Native American activist Sacheen Littlefeather, who stood on the Academy Awards stage on behalf of Marlon Brando to refuse his Oscar in 1973, has died. She was 75.

The Academy of Motion Picture Arts and Sciences announced her passing Sunday in a tweet that quoted Littlefeather saying: “When I am gone, always be reminded that whenever you stand for your truth, you will be keeping my voice and the voices of our nations and our people alive.”

Two weeks ago, the Academy held a ceremony at its new Los Angeles museum honoring Littlefeather.

It used the event to publicly apologize for her treatment at the Oscars ceremony nearly 50 years ago, as Breitbart News reported.

File/At the 1973 Academy Awards, Sacheen Littlefeather refuses the Academy Award for Best Actor on behalf of Marlon Brando who won for his role in The Godfather. (BettmannGetty)

Littlefeather shot to global prominence when Brando won best actor for The Godfather, and she took the stage wearing buckskin dress and moccasins to address the gathered audience and through them the watching world.

In a 60-second speech, she explained Brando could not accept the award, adding the absent actor had asked Littlefeather to decline the award for him in an act of protest against the “treatment of Native Americans by the film industry.”

Littlefeather had been instructed not to touch the Oscar statuette and had been given a typed eight-page speech to read.
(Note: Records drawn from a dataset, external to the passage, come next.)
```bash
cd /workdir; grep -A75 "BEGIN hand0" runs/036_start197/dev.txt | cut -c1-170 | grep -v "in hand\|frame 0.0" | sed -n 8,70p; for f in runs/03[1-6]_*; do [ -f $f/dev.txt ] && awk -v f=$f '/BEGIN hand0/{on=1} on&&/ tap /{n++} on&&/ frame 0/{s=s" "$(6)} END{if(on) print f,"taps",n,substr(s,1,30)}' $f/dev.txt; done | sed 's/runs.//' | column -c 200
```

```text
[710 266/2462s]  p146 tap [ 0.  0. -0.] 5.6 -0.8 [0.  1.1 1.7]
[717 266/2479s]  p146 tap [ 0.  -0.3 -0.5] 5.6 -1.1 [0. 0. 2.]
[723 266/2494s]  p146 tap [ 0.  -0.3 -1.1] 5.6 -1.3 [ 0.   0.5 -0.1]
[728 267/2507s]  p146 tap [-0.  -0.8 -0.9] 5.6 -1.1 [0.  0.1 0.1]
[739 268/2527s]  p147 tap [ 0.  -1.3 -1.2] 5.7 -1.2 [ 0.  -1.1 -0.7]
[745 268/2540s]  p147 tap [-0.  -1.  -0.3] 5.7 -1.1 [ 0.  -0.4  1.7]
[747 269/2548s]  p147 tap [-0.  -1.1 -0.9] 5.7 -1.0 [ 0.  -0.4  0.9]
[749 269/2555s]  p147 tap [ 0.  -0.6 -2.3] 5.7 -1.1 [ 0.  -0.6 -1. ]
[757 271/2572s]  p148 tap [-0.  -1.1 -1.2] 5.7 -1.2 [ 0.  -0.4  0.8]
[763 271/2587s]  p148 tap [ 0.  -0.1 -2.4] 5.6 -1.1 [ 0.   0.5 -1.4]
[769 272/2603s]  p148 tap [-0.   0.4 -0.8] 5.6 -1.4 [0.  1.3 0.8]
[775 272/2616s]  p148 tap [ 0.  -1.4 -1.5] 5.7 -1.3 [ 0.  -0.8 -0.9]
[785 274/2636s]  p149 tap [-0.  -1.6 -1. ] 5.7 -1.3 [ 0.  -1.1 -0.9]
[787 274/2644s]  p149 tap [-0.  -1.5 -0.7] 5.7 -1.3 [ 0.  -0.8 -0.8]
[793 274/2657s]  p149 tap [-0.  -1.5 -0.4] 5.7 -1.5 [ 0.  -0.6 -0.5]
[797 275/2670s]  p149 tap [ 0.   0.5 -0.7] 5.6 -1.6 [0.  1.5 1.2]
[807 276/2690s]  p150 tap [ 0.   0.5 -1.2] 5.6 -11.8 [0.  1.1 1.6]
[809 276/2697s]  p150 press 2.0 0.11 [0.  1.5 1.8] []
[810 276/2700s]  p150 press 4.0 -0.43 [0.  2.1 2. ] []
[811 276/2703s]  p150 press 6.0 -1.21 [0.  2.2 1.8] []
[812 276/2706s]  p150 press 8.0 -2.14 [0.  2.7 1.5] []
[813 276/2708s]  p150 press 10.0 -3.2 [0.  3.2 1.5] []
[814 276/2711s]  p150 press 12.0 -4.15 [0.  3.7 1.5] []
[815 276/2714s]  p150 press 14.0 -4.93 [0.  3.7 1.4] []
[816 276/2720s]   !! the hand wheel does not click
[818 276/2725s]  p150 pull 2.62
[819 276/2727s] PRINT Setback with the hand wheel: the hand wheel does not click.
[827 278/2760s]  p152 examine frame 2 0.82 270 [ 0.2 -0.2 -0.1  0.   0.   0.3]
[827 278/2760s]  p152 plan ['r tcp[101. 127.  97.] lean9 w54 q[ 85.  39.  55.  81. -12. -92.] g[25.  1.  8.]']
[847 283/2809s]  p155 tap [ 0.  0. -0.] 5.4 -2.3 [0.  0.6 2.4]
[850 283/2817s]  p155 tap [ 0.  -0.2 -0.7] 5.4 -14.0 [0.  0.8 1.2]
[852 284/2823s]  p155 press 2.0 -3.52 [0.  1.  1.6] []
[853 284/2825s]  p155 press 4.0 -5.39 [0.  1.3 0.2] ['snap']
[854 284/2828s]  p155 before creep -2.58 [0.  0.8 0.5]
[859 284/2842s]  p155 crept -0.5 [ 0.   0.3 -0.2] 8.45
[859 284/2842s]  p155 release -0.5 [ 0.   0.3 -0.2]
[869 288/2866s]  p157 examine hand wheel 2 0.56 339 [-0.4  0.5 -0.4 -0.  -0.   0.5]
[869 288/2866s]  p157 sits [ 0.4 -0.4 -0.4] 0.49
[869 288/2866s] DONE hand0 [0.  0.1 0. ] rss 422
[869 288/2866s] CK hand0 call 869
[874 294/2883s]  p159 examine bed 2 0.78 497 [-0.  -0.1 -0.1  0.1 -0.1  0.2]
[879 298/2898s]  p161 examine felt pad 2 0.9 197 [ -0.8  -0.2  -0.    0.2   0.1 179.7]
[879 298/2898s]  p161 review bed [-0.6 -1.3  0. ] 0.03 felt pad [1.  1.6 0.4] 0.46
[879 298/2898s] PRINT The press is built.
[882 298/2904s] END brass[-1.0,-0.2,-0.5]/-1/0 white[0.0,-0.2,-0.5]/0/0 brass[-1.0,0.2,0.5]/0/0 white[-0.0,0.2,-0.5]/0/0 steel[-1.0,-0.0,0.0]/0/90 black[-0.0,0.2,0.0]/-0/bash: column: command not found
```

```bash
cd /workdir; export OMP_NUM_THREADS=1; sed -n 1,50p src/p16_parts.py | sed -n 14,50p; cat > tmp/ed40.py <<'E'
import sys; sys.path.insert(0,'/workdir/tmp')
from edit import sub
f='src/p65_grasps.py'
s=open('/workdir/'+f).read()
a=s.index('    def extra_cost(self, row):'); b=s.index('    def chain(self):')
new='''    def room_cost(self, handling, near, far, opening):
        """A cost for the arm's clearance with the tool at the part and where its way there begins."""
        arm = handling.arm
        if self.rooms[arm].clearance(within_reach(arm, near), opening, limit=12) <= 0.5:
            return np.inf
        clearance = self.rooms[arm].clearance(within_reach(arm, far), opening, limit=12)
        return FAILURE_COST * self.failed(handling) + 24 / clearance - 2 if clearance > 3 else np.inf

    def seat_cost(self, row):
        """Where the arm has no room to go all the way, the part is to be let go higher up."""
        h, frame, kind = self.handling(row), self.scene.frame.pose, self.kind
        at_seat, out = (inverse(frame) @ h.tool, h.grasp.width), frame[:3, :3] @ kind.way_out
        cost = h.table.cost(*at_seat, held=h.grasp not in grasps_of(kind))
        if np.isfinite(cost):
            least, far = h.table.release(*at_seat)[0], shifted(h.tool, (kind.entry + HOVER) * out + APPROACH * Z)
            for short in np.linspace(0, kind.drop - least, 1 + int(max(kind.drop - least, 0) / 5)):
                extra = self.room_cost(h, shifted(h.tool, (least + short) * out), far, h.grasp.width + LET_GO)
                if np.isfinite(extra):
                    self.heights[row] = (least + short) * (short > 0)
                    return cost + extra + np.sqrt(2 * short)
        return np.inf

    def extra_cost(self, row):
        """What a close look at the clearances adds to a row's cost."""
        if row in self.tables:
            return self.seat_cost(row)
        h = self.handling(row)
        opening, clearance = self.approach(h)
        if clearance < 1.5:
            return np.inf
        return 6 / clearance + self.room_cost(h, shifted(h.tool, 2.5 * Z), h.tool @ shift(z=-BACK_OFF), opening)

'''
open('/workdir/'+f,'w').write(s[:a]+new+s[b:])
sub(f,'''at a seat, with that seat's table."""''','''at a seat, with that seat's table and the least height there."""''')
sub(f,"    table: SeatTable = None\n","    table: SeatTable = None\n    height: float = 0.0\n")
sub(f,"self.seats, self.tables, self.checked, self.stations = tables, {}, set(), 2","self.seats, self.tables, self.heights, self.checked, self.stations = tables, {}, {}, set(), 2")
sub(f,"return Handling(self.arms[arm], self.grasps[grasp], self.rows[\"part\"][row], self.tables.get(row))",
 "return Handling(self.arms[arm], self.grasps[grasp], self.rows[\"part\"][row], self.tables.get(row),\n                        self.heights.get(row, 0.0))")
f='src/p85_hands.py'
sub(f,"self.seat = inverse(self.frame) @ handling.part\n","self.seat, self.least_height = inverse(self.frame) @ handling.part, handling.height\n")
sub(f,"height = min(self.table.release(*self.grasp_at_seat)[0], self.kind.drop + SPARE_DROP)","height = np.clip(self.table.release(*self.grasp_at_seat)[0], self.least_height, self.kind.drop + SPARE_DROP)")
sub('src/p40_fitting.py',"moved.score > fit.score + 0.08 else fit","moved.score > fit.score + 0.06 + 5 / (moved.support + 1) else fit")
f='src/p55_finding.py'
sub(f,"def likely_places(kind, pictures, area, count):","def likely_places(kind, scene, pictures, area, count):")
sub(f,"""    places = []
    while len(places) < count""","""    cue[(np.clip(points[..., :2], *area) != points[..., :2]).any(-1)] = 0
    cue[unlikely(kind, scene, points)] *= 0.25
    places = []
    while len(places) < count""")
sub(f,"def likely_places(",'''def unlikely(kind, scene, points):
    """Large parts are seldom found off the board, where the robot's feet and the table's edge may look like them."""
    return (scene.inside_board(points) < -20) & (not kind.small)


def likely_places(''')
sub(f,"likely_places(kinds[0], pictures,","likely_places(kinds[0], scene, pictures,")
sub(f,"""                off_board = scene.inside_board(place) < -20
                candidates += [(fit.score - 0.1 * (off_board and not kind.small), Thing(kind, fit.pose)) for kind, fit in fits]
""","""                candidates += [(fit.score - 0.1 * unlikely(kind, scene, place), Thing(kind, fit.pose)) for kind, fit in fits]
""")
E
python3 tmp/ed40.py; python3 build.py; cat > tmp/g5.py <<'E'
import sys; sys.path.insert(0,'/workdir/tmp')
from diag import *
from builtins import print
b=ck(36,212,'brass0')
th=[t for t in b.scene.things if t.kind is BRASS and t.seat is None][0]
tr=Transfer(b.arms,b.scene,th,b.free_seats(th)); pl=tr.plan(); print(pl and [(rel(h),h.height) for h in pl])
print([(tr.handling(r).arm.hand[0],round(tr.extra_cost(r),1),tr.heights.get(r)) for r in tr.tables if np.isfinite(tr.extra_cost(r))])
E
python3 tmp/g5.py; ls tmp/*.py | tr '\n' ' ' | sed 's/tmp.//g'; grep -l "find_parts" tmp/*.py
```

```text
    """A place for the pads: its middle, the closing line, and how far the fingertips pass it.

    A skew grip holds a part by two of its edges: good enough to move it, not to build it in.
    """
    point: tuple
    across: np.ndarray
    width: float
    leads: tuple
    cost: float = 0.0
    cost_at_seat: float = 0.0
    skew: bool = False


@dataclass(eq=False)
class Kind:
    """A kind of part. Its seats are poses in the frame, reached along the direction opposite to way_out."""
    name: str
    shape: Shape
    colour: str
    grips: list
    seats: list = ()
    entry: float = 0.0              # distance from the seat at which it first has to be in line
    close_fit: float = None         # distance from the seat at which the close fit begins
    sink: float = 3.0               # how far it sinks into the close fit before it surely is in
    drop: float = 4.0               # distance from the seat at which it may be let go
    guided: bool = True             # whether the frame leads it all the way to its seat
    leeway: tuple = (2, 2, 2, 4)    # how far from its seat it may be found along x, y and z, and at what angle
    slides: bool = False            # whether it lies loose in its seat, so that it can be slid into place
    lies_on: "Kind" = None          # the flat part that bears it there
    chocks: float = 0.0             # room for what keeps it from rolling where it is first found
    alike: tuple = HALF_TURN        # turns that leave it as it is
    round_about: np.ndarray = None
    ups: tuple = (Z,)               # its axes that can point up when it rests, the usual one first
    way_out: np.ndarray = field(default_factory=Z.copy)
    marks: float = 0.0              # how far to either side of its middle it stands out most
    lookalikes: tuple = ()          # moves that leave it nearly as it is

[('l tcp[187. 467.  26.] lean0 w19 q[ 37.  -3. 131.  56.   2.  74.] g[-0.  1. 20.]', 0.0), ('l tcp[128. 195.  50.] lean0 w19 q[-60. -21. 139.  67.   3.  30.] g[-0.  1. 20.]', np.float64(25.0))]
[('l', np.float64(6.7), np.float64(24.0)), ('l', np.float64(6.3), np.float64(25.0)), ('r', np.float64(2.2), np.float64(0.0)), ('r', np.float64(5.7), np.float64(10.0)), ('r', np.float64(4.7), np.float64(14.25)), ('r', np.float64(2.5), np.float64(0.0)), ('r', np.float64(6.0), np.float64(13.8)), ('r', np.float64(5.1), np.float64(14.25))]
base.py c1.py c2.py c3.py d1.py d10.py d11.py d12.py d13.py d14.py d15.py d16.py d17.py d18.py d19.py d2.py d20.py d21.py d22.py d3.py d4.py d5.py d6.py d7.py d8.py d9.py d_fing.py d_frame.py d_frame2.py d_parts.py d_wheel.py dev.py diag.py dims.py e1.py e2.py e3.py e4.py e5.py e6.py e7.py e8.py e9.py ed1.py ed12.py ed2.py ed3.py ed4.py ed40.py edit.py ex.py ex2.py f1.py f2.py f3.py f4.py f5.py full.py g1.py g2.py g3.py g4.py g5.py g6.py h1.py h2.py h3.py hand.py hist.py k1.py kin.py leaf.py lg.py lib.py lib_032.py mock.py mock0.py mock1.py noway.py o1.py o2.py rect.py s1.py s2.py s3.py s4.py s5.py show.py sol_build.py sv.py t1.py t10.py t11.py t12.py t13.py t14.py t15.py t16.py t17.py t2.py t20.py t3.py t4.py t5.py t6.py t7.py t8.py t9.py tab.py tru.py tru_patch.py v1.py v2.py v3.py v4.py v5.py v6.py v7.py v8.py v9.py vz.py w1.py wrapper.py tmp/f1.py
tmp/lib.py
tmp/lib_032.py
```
File/American Indian activist Sacheen Littlefeather adorned w. tribal, beaded pigtail decorations & feather in her hair as she wears a down jacket over squaw dress while marching in a parade; San Francisco. (Kim Komenich/Getty)

AFP reports she said Western star John Wayne had to be restrained from physically assaulting her as she left the stage.

Littlefeather, a member of the Screen Actors’ Guild, subsequently found it difficult to get work in Hollywood, with casting directors warned not to employ her.

In a podcast earlier this year with Jacqueline Stewart, a film scholar and director of the Academy Museum, Littlefeather reflected on what compelled her to speak out in 1973.

Sacheen Littlefeather on stage at AMPAS Presents An Evening with Sacheen Littlefeather at Academy Museum of Motion Pictures on September 17, 2022 in Los Angeles. (Frazer Harrison/Getty)

“I felt that there should be Native people, Black people, Asian people, Chicano people — I felt there should be an inclusion of everyone,” said Littlefeather.

“A rainbow of people that should be involved in creating their own image.”